Physicochemical characterization of amino functionalized synthetic clay/Nafion nanocomposite film with embedded platinum nanoparticles for PEM fuel cells

摘要

A novel aminopropyl functional group bearing magnesium phyllosilicate clay (AC)/Nafion nanocomposite films with embedded platinum nanoparticles (Pt/AC/N) was prepared by sol-gel method followed by solution casting for various compositions of AC in Nafion. The as prepared nanocomposite films were subjected to surface characterization by scanning electron microscopy (SEM) and high-resolution transmission electron microscopy (HRTEM). The thermal and mechanical stabilities were analyzed by thermogravimetric analysis (TGA) and nanoindentation coupled scanning probe microscopy analysis (SPM). The protonic conductivity of AC/Nafion nanocomposite films with and without Pt nanoparticles was measured by electrochemical impedance spectroscopy (EIS) using a two-probe conductivity cell. It was found that 6 wt.% AC/Nafion possesses a high proton conductivity of 1.38 × 10~(-4) S cm~(-1), a thermal stability of up to 360 ℃ (60 ℃ higher than pristine Nafion) and a high mechanical stability (78.76 MPa) among the different compositions studied.
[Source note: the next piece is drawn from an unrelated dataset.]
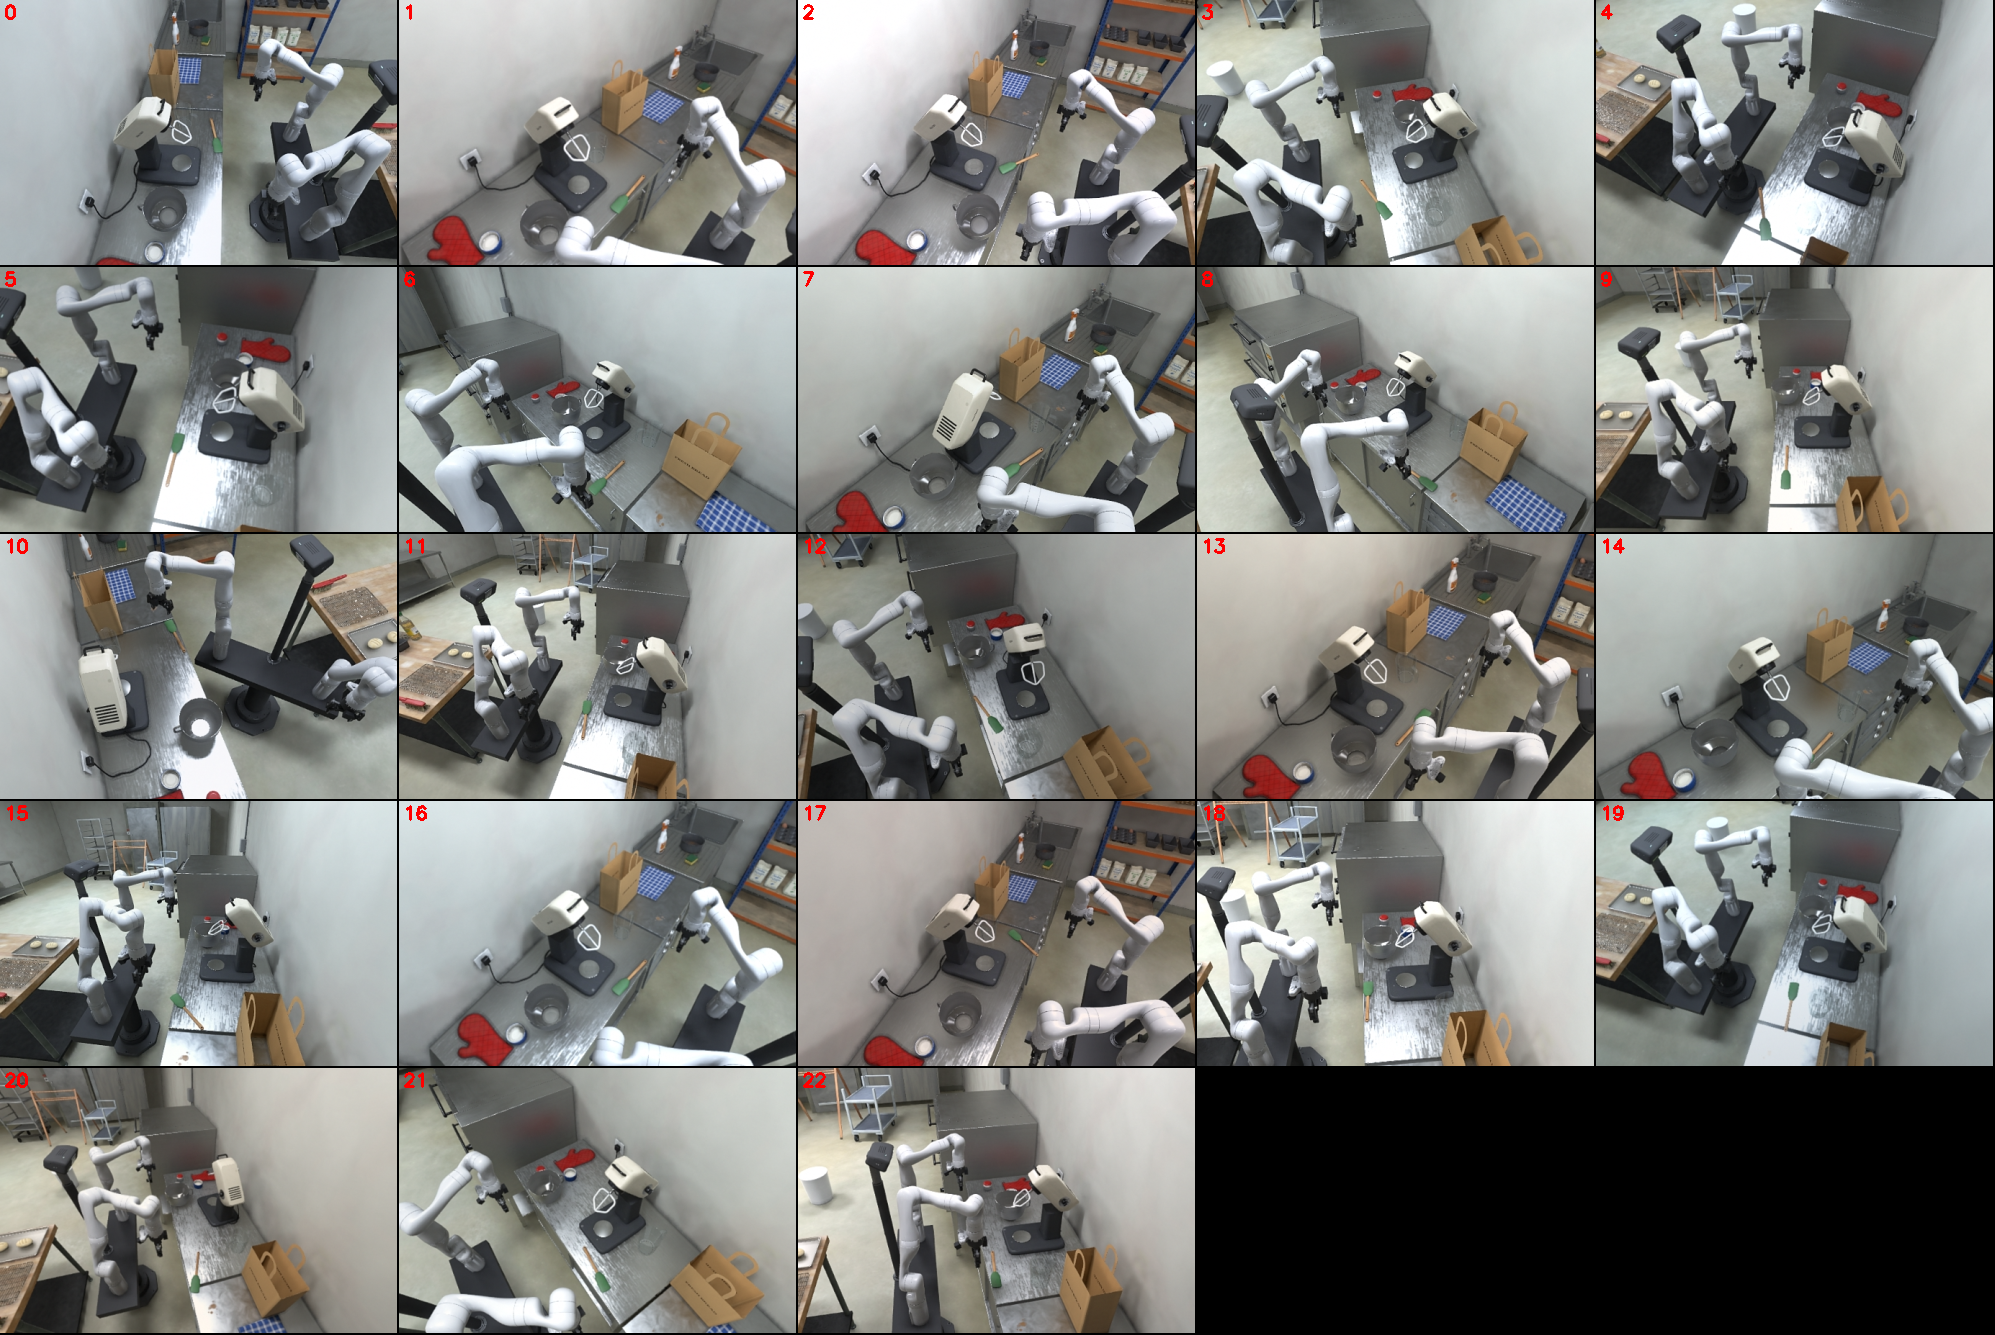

The catalytic activity of the optimized nanocomposite film containing Pt nanoparticles (Pt/6 wt.% AC/N) towards oxygen reduction reaction (ORR) was investigated by cyclic voltammetry (CV) and linear scan voltammetry (LSV) techniques under hydrodynamic conditions. It was observed that 35.4 μg cm~(-2) Pt/6 wt.% AC/N composite film has higher ORR limiting current density of 4.2 mA cm~(-2), and also it is interesting to note that this composition exhibited a high conductivity of 1.75 × 10~(-3) S cm~(-1) indicating that the nanocomposite catalyst film could be used as a proton conductor as well as a catalyst layer for the fabrication of membrane electrode assemblies in PEM fuel cells.